The difference is that there's implied consent to run arbitrary (albeit sandboxed) code when you visit a website. Moreover it's not the website causing the code to be executed, it's your browser. Otherwise if the bar is "code is being run but the user doesn't know about it", it would lead to either any type of web pages with javascript being illegal (or maybe without javascript, given that CSS turing complete), or a cookie banner type situation where site asks for consent and everyone just blindly accepts.

mh- an hour ago | parent [-]

> if the bar is "code is being run but the user doesn't know about it",

.. would lead to all modern electronics being illegal, not just web pages with javascript.

kachapopopow 2 hours ago | parent | prev | next [-]

All javascript based anti-fingerprinting is detectable and is also a major source of uniqueness!

vorticalbox 43 minutes ago | parent [-]

Sure but if you are always unique for every website then you can’t be tracked overtime.

alcide 3 hours ago | parent | prev | next [-]

Orion Browser (Kagi Product) prevents fingerprinters from running by default.

https://help.kagi.com/orion/privacy-and-security/preventing-...

ashman5 36 minutes ago | parent | next [-]

Orion browser is also capable of running uBlock Origin (not Lite) on iOS.

codedokode 2 hours ago | parent | prev [-]

How do they reliably detect fingerprinting? Did they solve the Halting Problem? Sounds fishy.

gruez 2 hours ago | parent [-]

>The only efficient protection against fingerprinting is what Orion is doing — preventing any fingerprinter from running in the first place. Orion is the only browser on the market that comes with full first-party and third-party ad and tracking script blocking, built-in by default, making sure invasive fingerprinters never run on the page.

sounds like they block "known" fingerprinting scripts and call it a day.

0xy an hour ago | parent [-]

This makes you inherently trackable, ironically. No trace is a massive trackable attribute, since almost nobody is untraceable.

0xy an hour ago | parent | prev | next [-]

As someone who utilizes these tools for anti-fraud purposes, Firefox is just as trackable if not more trackable than Chrome (especially because you stand out by using a niche browser in the first place).

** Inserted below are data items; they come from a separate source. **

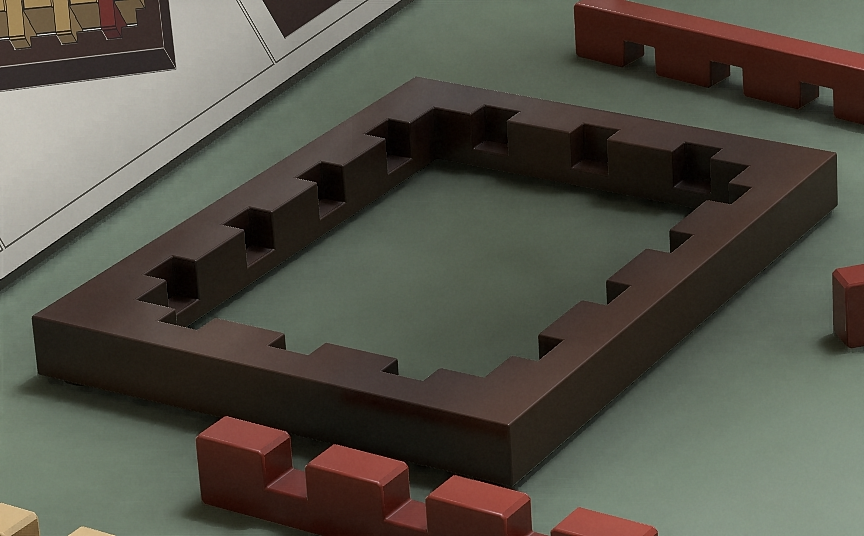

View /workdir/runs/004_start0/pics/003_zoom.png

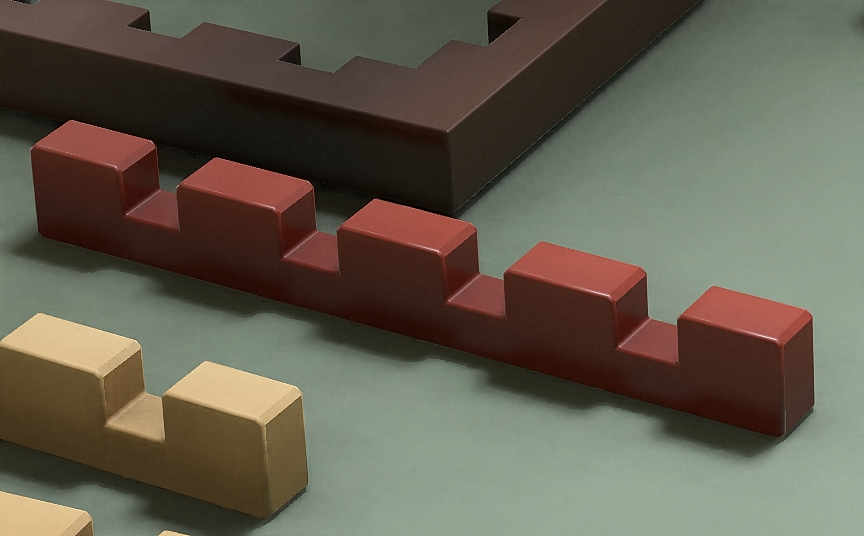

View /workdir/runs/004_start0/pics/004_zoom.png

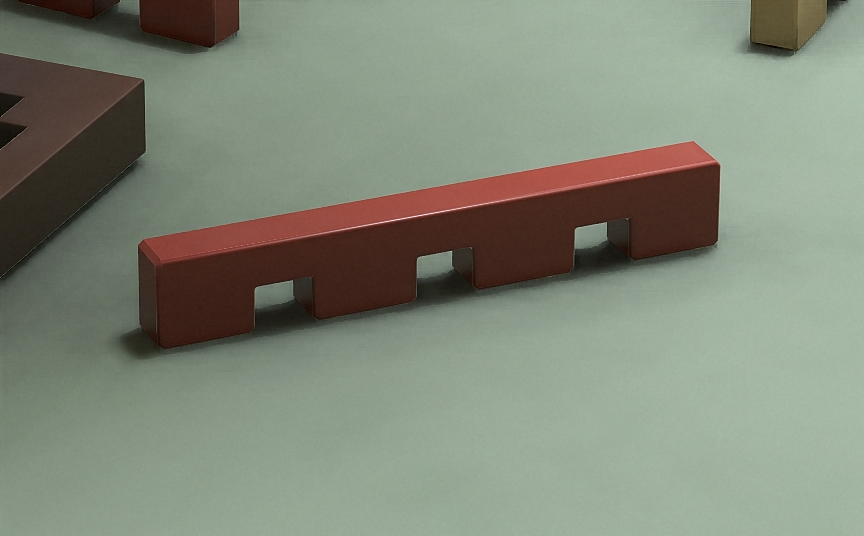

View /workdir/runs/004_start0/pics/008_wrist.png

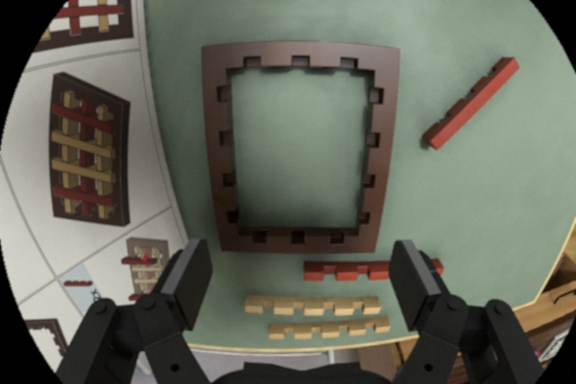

Firefox exposes a massive amount of identifiable information via canvas, audio device and feature detection methods. There's also active methods to detect private windows, use of the developer console and more.

vpShane an hour ago | parent [-]

Of course. There's data where there isn't data.

-make client load something

-client doesn't load it

-add.fingerprint.point(client,'doesnltloadthings',1)

-detect if client does something only a certain browser does

-client does it

-add.fingerprint.point(client,'doesthisbrowsderthing',1)

-window was resized/moved, send a websocket snitch to the backend

- keep a consistent web socket open, or fetch a backend-api call for updates on X events - more calls are made, means user is probably scrolling, inject more things/different things.

I see some js obfuscators out there where I look at the js file and it's all mumbo jumbo.

It is indeed a privacy nightmare, where whatever we do feeds the algorithms to aide in making other people do things.

But it's also used in network security, organizations etc. Staff/employees will use the system a certain way, if something enters it without the behaviors, it's detectable. I assume that's what you mean in anti-fraud.

Sad part is we don't know what the data is ever used for, and it's often bought and sold and the cycle repeats.